Читаем Молния. История о Мэри Эннинг полностью

Элизабет стала моим спасением. Днями напролет мы искали окаменелости на берегу, а по вечерам читали и разговаривали о науке и наших открытиях. Письма от Генри приходили редко, а его матушка стала куда больше времени проводить в Лондоне, чем в Лайм-Риджисе, и связывающие нас узы дружбы, которыми он, по его словам, так гордился, начали слабеть. Наверное, этого и следовало ждать. Отец ведь предупреждал меня, что люди меняются, а друзья часто забывают и предают друг друга.

Мы с Элизабет отлично сработались. Ее больше влекли рыбы, погребенные навечно в сланцевых могилах, словно серебристые призраки, а остальные находки она радушно отдавала мне. Ее собственная коллекция быстро росла. Один шкаф, стоящий у нее в библиотеке на Сильвер-стрит, превратился в три, а потом и в пять, и вскоре коллекция занимала уже весь дом. Гости восхищались ее экспонатами, а затем она отправляла их на побережье, где стоял мой столик с диковинками на продажу, и они охотно покупали ракушки, «змеиные камни» и тому подобное. Теперь я знала, что это все древние моллюски и каракатицы с диковинными латинскими названиями, но примирилась с тем, что состоятельным покупателям и матушке куда больше нравятся истории о «ногтях дьявола», «дамских пальчиках» и «громовых стрелах», и не спешила их переубеждать.

Иногда меня засыпали вопросами джентльмены, питающие, подобно Баклэнду, научный интерес к моим находкам. По словам Элизабет, они восхищались мной. Мне же они казались своего рода чайками, которые так и норовят стащить еду, пойманную кем-то другим. Эти джентльмены все время о чем-то расспрашивали меня, нисколько не считаясь с моими взглядами и работой и даже не думая о том, чтобы отблагодарить меня за труды звонкой монетой, — в ту пору только такая благодарность имела для меня цену. Как часто говаривала матушка, «одной болтовней сыт не будешь». Подошла бы и другая ее любимая присказка: «Болтовня и красна и пестра, да пуста». От этих болт­ливых господ не было никакой пользы, не то что от Элизабет, которая щедро вознаграждала меня за нашу дружбу новыми знаниями.

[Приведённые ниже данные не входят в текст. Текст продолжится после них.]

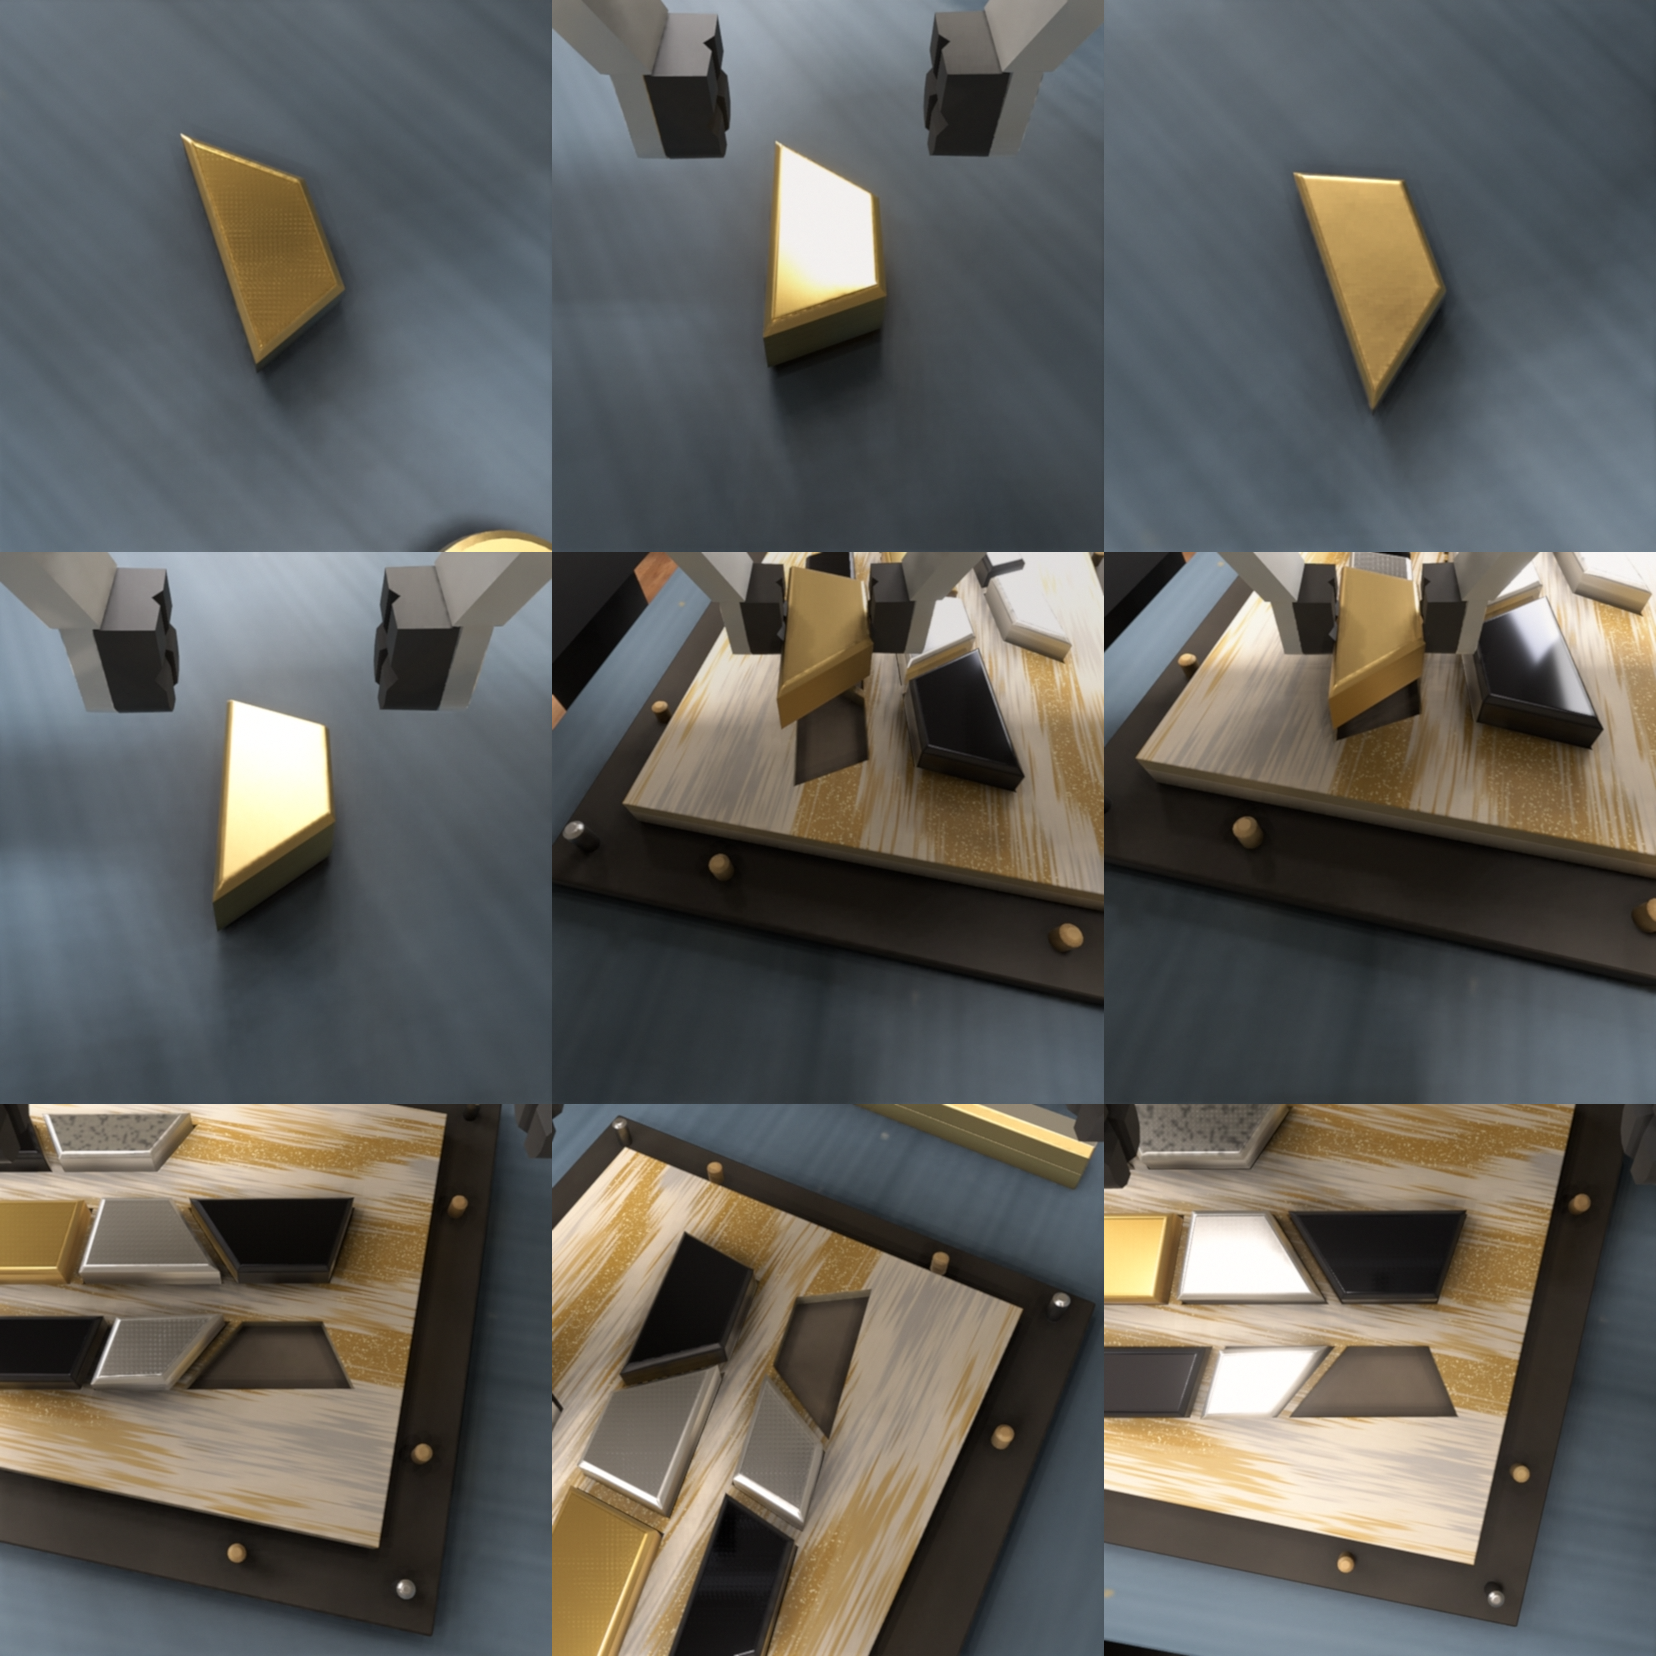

В дни, когда стояла ясная и сухая погода, я вставала засветло и шла вдоль моря, пока на берегу, еще не запруженном горожанами и богатеями, царили тишина и покой. В такие минуты толпа Мэри у меня в голове наконец затихала, особенно если накануне ночью на море был шторм. Да, конечно, шторм разорял берег, но, когда он заканчивался, на смену ему приходили поразительное спокойствие и свежесть — как будто мир отмыли дочиста и создали заново.




***

Вскоре после моего шестнадцатилетия я нашла тело несчастной утопленницы, вынесенное волнами на мель. Такой красавицы я в жизни не видывала. Опустившись на корточки, я долго — наверное, несколько минут — ее разглядывала. Ее кожа мерцала в лунном свете. Море одело ее в ульву и вплело в волосы нити морского винограда, так что она казалась наполовину человеком, а наполовину — подводным созданием. От мысли о том, что такая красота, такое сокровище обречено на распад, мне стало печально. Ведь у бедняжки не будет ни сланцевой могилы, ни превращения в камень. Вулкан не выплюнет ее наружу и не спрячет меж страниц толстой книги земной истории.

Как же мало времени нам отведено!

Я осторожно убрала из ее волос водоросли, закрыла голубые невидящие глаза, привела ее в порядок, насколько это было возможно.

Потом заплатила рабочим, и они отнесли ее тело в церковь. Я надеялась, что ее кто-нибудь опознает и заберет, но этого не случилось. Четыре дня я выкладывала вокруг ее бездыханного тела душистый горошек и лаванду из сада миссис Сток. Я не понимала — да и теперь не знаю, — отчего решила, что обязана поступить именно так, но она не шла у меня из головы и занимала все мои мысли, пока ее не похоронили.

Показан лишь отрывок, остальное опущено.